Literature DB >> 35673935

Long-term outcomes of primary total knee arthroplasty in patients with hepatitis B virus infection.

Ji-Hoon Baek1, Su C Lee1, Suengryol Ryu2, Jin-Woo Kim3, Chang H Nam1.   

Abstract

AIMS: The purpose of this study was to compare the clinical outcomes, mortalities, implant survival rates, and complications of total knee arthroplasty (TKA) in patients with or without hepatitis B virus (HBV) infection over at least ten years of follow-up.
METHODS: From January 2008 to December 2010, 266 TKAs were performed in 169 patients with HBV (HBV group). A total of 169 propensity score-matched patients without HBV were chosen for the control group in a one-to-one ratio. Then, the clinical outcomes, mortalities, implant survival rates, and complications of TKA in the two groups were compared. The mean follow-up periods were 11.7 years (10.5 to 13.4) in the HBV group and 11.8 years (11.5 to 12.4) in the control group.
RESULTS: The mean Knee Society scores in the HBV and control groups improved from 37.1 (SD 5.6) and 38.4 (SD 5.4) points preoperatively to 78.1 (SD 10.8) and 81.7 (SD 10.2) points at final follow-up (p = 0.314), while the mean function scores in the HBV and control groups improved from 36.2 and 37.3 points preoperatively to 77.8 and 83.2 points at final follow-up (p = 0.137).
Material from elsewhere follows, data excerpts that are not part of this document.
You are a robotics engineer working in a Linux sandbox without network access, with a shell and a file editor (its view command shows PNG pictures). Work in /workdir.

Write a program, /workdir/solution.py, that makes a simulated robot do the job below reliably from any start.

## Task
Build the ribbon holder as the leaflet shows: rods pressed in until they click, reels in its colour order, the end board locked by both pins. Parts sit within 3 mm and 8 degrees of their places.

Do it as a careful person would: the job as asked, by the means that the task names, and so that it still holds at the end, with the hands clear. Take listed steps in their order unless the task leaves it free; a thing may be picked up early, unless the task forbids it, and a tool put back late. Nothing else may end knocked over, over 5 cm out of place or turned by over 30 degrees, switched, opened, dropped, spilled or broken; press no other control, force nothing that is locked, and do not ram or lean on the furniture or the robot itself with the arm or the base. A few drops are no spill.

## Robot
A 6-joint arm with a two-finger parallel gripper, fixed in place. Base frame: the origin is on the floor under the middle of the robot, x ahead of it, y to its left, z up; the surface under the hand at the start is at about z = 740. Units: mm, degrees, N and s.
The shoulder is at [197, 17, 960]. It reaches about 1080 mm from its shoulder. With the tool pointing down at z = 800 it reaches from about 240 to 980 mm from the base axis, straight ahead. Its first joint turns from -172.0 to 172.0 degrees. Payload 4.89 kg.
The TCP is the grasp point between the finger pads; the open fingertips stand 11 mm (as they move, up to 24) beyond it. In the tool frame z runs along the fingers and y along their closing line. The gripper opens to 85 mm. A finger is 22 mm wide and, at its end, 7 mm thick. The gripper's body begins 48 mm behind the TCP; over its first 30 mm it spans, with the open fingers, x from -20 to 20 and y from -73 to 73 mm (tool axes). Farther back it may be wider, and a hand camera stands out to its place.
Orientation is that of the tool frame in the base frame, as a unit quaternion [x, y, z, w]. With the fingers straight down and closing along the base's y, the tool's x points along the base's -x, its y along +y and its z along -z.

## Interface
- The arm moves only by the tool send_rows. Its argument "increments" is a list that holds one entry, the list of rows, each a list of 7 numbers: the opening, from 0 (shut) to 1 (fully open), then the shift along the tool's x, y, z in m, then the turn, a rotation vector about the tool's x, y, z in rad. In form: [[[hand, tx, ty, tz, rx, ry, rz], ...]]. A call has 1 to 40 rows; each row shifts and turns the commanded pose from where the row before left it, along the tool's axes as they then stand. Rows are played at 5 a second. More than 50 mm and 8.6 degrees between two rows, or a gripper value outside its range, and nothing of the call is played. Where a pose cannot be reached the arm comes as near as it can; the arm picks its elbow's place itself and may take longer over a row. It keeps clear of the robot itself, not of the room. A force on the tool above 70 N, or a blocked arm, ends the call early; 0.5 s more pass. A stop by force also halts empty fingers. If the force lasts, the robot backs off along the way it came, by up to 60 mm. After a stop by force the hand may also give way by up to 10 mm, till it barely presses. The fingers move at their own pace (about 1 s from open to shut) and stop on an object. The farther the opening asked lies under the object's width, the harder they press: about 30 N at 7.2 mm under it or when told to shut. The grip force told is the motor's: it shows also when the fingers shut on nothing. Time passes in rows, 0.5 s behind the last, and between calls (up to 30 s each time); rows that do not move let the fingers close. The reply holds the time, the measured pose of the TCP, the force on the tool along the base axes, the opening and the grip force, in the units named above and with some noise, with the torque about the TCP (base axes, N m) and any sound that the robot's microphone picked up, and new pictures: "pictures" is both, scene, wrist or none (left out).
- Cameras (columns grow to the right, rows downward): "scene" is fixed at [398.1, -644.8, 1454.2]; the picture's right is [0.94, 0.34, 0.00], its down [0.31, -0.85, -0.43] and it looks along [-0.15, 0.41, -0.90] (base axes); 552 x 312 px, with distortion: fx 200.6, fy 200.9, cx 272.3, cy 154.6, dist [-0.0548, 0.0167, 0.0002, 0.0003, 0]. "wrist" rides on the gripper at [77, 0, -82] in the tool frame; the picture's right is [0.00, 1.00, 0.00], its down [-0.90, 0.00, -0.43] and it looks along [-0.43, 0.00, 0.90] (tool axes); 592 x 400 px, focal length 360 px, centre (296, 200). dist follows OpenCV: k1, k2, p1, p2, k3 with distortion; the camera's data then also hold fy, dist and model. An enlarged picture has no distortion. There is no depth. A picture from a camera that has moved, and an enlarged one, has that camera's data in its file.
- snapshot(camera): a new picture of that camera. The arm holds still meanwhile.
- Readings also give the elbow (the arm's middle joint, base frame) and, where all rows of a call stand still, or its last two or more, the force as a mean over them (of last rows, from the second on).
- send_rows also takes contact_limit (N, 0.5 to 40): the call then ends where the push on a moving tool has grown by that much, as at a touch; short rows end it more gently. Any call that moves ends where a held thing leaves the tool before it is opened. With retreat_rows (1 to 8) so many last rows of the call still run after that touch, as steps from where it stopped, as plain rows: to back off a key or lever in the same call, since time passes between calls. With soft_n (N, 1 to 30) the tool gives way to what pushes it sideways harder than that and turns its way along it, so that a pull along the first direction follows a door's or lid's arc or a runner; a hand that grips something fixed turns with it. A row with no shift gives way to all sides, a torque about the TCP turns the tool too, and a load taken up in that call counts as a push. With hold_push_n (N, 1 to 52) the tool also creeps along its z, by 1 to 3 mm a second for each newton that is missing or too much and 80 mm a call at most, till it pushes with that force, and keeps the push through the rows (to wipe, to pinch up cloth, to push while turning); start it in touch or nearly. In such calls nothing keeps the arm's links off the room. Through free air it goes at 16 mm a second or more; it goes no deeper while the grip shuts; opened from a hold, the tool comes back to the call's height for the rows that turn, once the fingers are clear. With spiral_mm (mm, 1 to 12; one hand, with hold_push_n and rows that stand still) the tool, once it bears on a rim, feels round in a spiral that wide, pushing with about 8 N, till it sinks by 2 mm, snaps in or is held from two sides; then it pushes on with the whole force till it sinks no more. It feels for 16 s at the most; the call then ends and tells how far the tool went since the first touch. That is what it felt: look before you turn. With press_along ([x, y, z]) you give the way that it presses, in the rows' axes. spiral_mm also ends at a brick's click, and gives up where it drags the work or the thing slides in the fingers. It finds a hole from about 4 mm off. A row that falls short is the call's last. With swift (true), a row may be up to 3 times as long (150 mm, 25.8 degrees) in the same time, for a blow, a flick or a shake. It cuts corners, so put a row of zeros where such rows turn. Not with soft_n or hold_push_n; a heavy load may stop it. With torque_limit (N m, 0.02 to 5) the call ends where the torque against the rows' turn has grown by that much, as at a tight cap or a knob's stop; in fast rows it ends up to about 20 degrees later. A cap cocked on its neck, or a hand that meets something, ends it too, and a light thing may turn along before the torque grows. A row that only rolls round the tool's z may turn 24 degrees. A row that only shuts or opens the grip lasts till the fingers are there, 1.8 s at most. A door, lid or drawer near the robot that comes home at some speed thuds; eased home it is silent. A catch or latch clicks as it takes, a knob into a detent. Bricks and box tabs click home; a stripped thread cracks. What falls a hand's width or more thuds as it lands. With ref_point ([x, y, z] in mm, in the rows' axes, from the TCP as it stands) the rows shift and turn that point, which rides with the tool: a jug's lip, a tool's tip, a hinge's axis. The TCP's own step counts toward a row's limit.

Nine knees in the HBV group required revision surgery, including seven due to septic loosening and two due to aseptic loosening. Four knees in the control group required revision surgery, including three due to septic loosening and one due to aseptic loosening. Kaplan-Meier survivorship analysis with the revision of either component as an endpoint in the HBV and control groups estimated 96.6% and 98.5% chances of survival for ten years, respectively (p = 0.160).
CONCLUSION: TKA in patients with HBV infection resulted in good clinical outcomes and survivorship. However, there was a higher revision rate over a minimum ten-year follow-up period compared to TKA in patients without HBV infection. Cite this article: Bone Jt Open 2022;3(6):470-474.

Entities:  

Keywords:  Hepatitis B virus; Kaplan-Meier survivorship analysis; Outcomes; Total knee arthroplasty; aseptic loosening; clinical outcomes; hepatitis B; infection; knees; primary total knee arthroplasty; revision surgery; septic loosening; total knee arthroplasty (TKA)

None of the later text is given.